Opinião

Homem e mulher: igualdade e diferença

Um tuíte do Papa Francisco, no contexto do Encontro Mundial das Famílias, ocorrido recentemente em Dublin, na Irlanda, afirma: “Ícone de Deus é a aliança entre homem e mulher”. Referindo-se à família, em sua concisão, ele contém o abismo de ensinamentos a respeito dessa instituição (termo que soa frio ante uma realidade tão prenhe de vida!) e de sua realidade, hoje tão desafiada. Enseja a reflexão também sobre outro tema igualmente desafiador: a igualdade e a diferença entre homem e mulher.

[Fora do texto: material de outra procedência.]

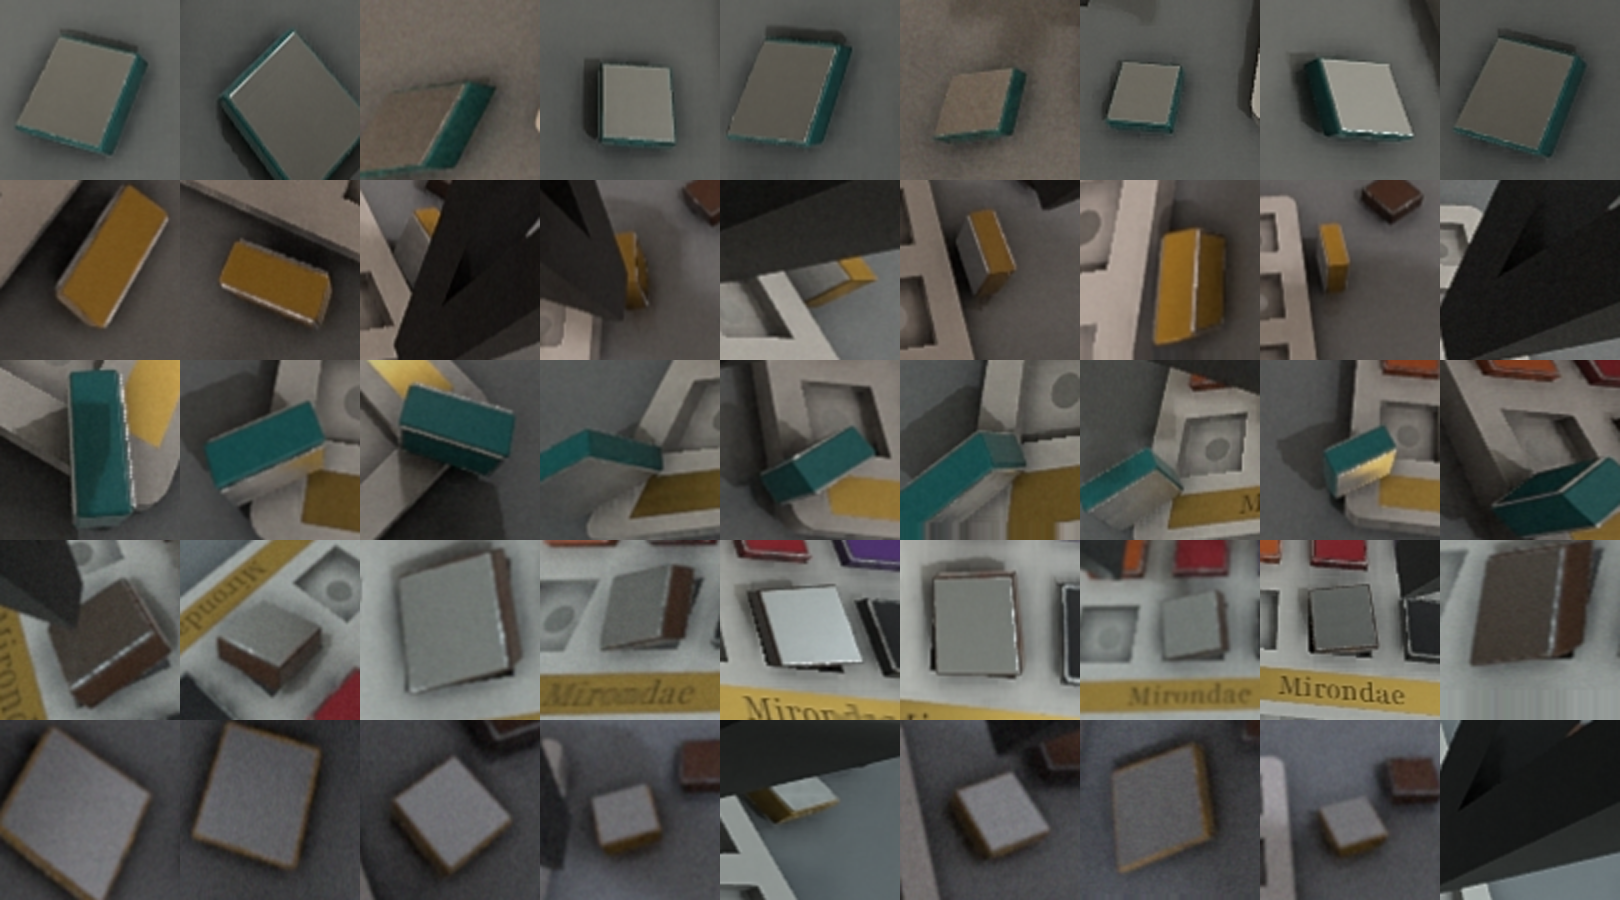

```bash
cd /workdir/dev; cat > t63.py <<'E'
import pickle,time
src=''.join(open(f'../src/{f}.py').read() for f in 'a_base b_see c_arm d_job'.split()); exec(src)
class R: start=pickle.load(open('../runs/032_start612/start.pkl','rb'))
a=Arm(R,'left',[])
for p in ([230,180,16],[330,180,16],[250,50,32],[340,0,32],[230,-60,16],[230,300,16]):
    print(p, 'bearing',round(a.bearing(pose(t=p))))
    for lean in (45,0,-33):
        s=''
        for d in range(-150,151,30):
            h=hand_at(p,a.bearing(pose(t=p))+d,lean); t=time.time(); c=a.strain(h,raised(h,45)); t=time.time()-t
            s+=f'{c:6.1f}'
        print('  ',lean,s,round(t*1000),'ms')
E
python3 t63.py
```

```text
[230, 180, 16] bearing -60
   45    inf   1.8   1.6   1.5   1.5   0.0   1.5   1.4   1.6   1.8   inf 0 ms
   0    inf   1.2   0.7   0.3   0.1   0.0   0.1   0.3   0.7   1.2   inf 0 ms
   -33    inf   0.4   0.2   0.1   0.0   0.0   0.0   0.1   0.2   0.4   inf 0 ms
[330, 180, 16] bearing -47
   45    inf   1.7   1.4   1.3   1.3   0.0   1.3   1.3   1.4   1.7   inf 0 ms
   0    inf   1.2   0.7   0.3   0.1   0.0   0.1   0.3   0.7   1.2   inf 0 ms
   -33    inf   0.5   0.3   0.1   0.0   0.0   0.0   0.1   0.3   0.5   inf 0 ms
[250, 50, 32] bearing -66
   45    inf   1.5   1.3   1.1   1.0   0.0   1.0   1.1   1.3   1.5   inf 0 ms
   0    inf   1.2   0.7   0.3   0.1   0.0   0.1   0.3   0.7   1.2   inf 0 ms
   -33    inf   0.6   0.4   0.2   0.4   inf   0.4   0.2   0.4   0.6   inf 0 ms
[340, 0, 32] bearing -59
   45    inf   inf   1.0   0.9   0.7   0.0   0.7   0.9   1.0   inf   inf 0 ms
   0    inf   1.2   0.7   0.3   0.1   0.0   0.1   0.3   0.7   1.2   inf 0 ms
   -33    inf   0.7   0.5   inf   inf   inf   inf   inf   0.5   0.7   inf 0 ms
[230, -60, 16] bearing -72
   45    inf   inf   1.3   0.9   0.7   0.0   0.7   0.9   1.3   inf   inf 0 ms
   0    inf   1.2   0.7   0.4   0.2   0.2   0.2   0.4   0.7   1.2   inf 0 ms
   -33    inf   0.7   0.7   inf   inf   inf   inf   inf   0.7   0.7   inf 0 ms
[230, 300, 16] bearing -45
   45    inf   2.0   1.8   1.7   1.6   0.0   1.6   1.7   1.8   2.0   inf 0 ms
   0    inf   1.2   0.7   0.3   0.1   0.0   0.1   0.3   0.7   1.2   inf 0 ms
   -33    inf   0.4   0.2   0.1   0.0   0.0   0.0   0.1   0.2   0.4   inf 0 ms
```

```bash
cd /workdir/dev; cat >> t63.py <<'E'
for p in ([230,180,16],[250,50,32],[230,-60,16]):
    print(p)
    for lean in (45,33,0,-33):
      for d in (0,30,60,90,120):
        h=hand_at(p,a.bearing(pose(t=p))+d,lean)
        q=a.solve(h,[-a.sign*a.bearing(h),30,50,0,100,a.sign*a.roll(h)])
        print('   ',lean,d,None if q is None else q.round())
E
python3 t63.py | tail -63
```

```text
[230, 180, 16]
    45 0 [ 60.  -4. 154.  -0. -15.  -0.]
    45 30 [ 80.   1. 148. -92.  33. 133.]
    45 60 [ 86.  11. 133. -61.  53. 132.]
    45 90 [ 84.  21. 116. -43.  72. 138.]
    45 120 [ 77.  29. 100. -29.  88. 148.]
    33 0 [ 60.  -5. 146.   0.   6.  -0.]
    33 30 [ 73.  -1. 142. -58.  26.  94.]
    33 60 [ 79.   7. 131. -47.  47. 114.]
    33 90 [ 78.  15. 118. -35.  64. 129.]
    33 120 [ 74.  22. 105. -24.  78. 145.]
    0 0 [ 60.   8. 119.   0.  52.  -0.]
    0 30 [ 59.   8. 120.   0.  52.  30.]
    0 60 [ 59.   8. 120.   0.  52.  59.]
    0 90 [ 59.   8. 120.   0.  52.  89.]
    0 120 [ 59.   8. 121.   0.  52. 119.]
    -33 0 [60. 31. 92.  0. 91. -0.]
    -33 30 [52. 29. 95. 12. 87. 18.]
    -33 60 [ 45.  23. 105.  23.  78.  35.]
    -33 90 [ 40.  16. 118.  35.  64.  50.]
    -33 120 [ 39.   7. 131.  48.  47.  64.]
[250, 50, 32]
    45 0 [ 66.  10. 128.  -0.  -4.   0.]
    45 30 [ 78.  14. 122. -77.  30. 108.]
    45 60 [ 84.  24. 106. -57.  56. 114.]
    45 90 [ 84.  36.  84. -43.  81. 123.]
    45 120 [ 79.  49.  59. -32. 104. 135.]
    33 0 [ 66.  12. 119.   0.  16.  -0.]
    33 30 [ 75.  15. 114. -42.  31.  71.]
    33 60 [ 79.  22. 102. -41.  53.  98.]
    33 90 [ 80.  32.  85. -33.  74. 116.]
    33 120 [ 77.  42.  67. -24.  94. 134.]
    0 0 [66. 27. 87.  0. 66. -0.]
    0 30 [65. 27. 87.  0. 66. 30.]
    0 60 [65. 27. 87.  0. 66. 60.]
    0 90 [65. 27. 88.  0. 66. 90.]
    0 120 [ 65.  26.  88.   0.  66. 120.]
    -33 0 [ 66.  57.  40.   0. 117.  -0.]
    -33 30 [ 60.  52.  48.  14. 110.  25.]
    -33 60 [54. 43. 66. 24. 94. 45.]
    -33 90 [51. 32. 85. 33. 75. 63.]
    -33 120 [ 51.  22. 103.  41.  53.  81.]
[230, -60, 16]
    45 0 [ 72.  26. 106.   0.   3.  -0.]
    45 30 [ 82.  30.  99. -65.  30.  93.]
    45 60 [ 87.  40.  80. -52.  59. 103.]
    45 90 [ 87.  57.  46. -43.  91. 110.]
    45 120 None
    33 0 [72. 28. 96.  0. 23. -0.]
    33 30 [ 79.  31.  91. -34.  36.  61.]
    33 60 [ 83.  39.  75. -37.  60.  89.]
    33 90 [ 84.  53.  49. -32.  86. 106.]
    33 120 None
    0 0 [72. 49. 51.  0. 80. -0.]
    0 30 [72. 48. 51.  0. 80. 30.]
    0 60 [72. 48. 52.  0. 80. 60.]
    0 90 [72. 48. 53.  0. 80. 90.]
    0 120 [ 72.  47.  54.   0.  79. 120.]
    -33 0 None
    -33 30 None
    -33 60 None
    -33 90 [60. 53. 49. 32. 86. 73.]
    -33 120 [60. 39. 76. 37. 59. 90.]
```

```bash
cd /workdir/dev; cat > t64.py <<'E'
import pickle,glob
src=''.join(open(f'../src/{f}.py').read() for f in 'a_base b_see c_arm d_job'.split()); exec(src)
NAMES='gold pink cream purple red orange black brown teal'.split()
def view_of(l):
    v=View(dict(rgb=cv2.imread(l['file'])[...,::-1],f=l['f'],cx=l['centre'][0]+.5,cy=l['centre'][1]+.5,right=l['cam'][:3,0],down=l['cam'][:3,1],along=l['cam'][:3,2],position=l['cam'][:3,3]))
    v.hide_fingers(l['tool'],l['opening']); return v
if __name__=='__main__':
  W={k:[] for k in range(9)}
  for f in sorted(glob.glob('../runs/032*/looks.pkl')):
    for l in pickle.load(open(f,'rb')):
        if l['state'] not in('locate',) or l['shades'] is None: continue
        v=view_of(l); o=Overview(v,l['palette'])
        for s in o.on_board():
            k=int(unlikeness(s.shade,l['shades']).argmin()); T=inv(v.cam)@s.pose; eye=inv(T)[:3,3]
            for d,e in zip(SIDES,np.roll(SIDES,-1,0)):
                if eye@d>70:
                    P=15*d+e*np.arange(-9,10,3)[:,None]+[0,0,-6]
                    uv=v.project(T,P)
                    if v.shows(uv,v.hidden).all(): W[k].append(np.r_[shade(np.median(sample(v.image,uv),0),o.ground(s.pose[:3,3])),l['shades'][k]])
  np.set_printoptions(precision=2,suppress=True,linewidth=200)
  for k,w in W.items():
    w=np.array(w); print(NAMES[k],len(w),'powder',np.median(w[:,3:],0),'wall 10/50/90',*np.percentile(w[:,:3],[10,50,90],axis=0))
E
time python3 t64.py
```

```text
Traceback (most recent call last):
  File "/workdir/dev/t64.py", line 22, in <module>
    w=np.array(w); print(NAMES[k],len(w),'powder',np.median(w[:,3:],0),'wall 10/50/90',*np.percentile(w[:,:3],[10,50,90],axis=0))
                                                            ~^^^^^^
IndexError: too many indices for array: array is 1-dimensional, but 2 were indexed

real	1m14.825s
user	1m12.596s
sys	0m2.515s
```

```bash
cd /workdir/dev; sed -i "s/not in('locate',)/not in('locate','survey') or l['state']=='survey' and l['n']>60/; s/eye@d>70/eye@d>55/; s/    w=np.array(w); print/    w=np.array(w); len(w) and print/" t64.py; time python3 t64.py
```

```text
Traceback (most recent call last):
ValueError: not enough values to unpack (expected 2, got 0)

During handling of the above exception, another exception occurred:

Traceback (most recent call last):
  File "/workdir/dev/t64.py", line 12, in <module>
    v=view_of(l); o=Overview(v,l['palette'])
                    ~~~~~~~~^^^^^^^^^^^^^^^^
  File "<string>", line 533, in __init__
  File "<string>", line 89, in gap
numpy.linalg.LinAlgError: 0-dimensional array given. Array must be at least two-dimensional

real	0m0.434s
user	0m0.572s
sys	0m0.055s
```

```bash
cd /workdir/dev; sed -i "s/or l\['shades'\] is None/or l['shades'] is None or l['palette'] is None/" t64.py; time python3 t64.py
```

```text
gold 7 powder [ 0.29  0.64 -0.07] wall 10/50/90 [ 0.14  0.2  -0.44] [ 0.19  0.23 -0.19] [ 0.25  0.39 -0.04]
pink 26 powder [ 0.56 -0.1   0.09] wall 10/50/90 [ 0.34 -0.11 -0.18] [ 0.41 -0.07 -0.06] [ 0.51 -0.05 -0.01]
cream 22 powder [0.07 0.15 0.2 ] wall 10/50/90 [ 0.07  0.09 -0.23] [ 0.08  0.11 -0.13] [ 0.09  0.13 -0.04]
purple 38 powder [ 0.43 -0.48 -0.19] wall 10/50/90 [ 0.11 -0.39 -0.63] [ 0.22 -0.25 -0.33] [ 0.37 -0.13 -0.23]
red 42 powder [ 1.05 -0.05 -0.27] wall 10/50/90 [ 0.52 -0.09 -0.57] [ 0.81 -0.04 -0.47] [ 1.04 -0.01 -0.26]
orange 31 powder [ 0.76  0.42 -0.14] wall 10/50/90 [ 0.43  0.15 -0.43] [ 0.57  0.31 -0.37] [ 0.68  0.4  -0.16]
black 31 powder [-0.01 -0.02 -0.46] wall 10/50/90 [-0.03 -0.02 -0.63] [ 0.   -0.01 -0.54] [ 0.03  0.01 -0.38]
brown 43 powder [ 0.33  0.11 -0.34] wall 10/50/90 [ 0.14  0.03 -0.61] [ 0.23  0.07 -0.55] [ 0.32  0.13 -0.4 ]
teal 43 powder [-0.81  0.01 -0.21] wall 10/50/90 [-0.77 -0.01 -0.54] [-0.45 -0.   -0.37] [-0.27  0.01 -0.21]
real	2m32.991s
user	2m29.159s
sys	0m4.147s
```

Creio ser supérfluo mencionar os problemas aventados com relação à “desigualdade entre os dois gêneros” (emprego aqui esse termo, ciente de que é controverso, para enfatizar a referência aos papéis sociais atribuídos e desempenhados por homens e mulheres), expressos, por exemplo, no desnível de oportunidades de realização profissional, no desequilíbrio de participação nas decisões na família, na sociedade e mesmo em associações eclesiais, na falta de respeito e até na violência contra a mulher. Isso não diz respeito apenas a culturas longínquas e “arcaicas”, mas também às nossas sociedades consideradas “desenvolvidas” (veja-se a publicidade, a indústria da beleza e a do erotismo, os concursos de misses, as “assistentes de palco” etc.).

Uma corrente de pensamento, reagindo à identidade feminina determinada “pelos outros”, “pelos dominadores” – vista como invenção social –, pleiteia a definição da identidade feminina a partir do próprio indivíduo (“sou eu quem digo o que sou”), relativizando as diferenças. Aliás, estas são vistas como ameaça, causa da desigualdade. Pergunto-me se não estaríamos, então, substituindo a diferença atribuída a uma invenção social – na verdade, a desigualdade – por uma igualdade atribuída a outra invenção social – a uniformidade entre os sexos…

O tuíte papal vai ao cerne da concepção judaico-cristã a respeito do tema. Diz o Gênesis: “Deus criou o ser humano à sua imagem, à imagem de Deus o criou. Homem e mulher ele os criou” (1,27). Encontramos aqui uma afirmação da radical dignidade do ser humano – ser imagem de Deus – e da radical igualdade entre homem e mulher – ambos são imagem de Deus. Encontramos também a afirmação da radical diferença entre os dois – homem e mulher (entendida aqui não somente na dimensão biológica). E encontramos, também, outra afirmação surpreendente: a imagem de Deus está na relação entre homem e mulher.

Uma relação entre dois seres humanos radicalmente diferentes entre si, chamados ao amor (aliança), a serem dádiva um para o outro. Como acontece na Trindade Santa: uma relação entre as três Divinas Pessoas, que são iguais – são Deus – e são diferentes – são Pai, e Filho, e Espírito Santo.

Abre-se aqui a possibilidade de a diferença se tornar riqueza – sem negar os conflitos inerentes à condição humana –, na paridade de dignidade e respeito, e na plena partilha de responsabilidades, poder, bens etc., sempre considerando o ser humano na integralidade de suas dimensões biológica, psicológica, espiritual, social e histórica.

Se essa concepção de ser humano se aplica primordialmente à família (“A família é ícone de Deus: a aliança entre um homem e uma mulher gera vida e comunhão”, diz a frase do Papa), ela também se aplica, na medida do possível, à relação entre homem e mulher nas esferas social, econômica, política, cultural e religiosa. A partir disso, os papéis sociais dos dois gêneros podem ser “reinventados”, no profundo respeito da identidade de cada homem e cada mulher, em sua igualdade e… diferença.